Выйдя из метро, я направилась к автомату. Здесь, на поверхности земли, страх отпускал меня. Мне уже начинало казаться, что все это – пустые выдумки, но, прижав ухо к трубке, я дожидалась настойчиво. Гудки неслись один за другим. Мне надо было услышать голос. Тогда, убедившись, что ничего не случилось, я положила бы трубку. Дома, ближе к ночи, я повторила попытку. Митина квартира молчала.
Гнусная рептилия
Телефон звонил непрестанно. То из канцелярии Академии требовали мужа, то из Москвы – торопили с какими-то документами. Затишье наступало ночью.
После похорон муж все чаще оставался ночевать на работе. Он объяснял это неотложными делами, требующими едва ли не круглосуточного присутствия. В рабочий кабинет доставили диван. Мелкие безделушки, украшавшие домашний письменный стол, начали постепенно исчезать. Вытирая пыль, я думала о том, что, относя их в Академию, он приноравливается к новой жизни.
В эфемерной ночной тишине я крутила пленку с речью Николая, и все больше проникалась мыслью, что невосполнимая потеря, которая на нас обрушилась, ударила по нему всего сильнее. В отсутствие иных свидетельств я могла судить единственно по голосу, и этот голос, к черновым интонациям которого я успела за несколько лет привыкнуть, свидетельствовал о том, что теперь, переложенный начисто, он претерпел существенные изменения.
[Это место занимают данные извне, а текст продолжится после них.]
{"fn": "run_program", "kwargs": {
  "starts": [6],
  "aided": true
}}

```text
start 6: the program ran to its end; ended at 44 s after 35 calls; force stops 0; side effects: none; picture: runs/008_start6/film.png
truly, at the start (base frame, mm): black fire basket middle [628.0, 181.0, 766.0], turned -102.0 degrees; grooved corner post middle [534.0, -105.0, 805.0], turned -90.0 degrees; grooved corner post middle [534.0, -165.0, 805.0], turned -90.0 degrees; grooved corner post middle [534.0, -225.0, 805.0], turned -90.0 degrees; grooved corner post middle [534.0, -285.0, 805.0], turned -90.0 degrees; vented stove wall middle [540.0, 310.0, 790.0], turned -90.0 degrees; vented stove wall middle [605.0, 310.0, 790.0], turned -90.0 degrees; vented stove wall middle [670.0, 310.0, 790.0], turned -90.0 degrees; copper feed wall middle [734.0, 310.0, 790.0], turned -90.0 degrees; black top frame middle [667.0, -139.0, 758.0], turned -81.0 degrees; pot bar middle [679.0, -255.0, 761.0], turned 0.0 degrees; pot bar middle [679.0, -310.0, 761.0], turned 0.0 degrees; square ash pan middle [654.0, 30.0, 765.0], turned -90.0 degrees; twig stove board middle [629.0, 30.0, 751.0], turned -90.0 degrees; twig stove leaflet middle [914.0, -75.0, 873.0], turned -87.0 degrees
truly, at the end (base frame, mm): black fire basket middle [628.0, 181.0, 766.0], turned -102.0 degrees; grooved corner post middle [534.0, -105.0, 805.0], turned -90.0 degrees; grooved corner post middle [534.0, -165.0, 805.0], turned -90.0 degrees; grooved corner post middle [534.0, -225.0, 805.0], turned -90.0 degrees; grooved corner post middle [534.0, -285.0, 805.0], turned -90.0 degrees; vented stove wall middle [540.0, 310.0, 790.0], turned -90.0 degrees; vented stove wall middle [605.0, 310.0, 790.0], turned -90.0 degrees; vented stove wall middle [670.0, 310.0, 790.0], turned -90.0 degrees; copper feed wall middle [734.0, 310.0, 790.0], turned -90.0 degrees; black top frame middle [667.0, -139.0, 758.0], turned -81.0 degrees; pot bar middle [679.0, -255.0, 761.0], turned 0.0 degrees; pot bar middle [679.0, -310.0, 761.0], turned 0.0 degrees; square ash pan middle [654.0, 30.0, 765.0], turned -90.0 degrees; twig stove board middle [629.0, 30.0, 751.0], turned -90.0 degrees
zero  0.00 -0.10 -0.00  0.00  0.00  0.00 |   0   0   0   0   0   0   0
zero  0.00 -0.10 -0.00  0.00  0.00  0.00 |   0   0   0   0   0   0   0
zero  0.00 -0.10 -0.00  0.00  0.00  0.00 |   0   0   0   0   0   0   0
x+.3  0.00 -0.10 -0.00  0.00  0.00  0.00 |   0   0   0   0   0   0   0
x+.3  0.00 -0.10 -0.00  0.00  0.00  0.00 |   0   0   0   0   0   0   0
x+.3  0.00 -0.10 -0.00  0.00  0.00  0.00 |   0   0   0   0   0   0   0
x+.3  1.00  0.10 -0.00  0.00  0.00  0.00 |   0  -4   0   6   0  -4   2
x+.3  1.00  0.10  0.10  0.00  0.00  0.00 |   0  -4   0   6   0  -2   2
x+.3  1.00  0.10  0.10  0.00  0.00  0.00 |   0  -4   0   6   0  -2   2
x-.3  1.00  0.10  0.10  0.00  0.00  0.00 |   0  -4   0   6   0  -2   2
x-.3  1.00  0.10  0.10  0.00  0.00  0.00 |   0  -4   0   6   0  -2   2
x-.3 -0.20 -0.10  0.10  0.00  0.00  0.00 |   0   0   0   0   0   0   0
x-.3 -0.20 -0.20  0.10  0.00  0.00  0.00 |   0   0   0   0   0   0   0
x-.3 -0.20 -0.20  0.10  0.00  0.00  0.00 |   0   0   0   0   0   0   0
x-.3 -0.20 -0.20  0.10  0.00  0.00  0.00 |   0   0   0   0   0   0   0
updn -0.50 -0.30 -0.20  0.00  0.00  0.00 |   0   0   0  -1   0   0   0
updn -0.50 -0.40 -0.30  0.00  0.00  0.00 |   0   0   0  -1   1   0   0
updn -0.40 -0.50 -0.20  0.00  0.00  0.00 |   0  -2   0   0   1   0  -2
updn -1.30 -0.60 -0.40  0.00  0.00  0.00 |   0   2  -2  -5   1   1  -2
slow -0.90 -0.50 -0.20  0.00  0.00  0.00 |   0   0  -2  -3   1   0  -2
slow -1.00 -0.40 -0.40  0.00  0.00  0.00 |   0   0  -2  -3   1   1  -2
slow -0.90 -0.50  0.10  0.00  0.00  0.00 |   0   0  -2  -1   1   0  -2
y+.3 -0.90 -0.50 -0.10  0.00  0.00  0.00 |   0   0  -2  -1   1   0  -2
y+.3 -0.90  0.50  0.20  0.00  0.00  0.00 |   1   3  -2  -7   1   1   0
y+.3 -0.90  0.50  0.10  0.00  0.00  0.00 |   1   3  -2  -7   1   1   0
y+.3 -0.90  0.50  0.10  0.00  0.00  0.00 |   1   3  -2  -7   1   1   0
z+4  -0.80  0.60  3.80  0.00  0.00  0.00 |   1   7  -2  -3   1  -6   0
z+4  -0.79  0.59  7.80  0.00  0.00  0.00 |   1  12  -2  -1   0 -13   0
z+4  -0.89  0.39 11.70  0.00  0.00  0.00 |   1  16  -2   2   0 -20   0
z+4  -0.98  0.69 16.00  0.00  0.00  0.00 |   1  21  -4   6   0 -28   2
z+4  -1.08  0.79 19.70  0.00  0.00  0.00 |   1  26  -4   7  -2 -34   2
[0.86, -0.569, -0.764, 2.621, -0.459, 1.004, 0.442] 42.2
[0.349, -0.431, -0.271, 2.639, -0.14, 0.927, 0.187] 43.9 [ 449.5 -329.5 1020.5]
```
Прежде, вслушиваясь в интонацию, выводившую – друг подле друга – библейские выражения и жесткие обороты речи, я представляла себе нового Гамлета, выступившего из круга друзей, чтобы отомстить за погубленного отца. Тот принц глядел на трон почти равнодушным взглядом, всерьез не помышляя, что рано или поздно это станет его седалищем. В пьесе, разыгранной на современных подмостках, между ним и троном стоял возлюбленный духовный отец, которому, по высшей справедливости, должно было достаться и патриаршество, и отмщение. Победительное отмщение: подняться и встать вопреки всему. Всего накопилось с лихвой: больное сердце, непримиримые отношения с ортодоксальным епископатом, с одной стороны, и радикальными церковными диссидентами – с другой. Было от чего прийти в отчаяние, но желание Ватикана вести переговоры именно с покойным владыкой Никодимом обнажало истинную иерархию, рядом с которой действительное положение дел не могло не стушеваться.
Я не знаю и не могу знать, так ли думал об этом владыка Николай, однако он, человек тридцати с небольшим лет от роду, конечно, не мог не понимать, что в отсутствие своего духовного отца он окончательно лишается роли принца, во всяком случае, наследного. Если ему когда-нибудь и удастся взойти на престол, это восхождение случится совсем на иных путях, а потому теперь, когда духовный отец был погублен, в голосе названого сына больше не звучало прежней – безоглядной и почти трагической – решимости, когда, преодолевая страх, точнее, не позволяя себе за себя бояться, он боялся лишь за того, чей дух, запертый в больном теле, обладал всеми свойствами необходимой и достаточной стойкости. Произнося и записывая на пленку слова, владыка Николай стоял, по видимости, неколебимо, но в этот надгробный миг в нем качались, уравновешивая друг друга, две чаши весов, на каждой из которых лежали проглоченные частицы: на одной – за убитых, на другой – за убийц. Это я слышала в его нарастающем голосе и, перематывая пленку назад, думала: настанет день, когда ему придется сделать выбор – в меру собственного понимания и человеческих сил.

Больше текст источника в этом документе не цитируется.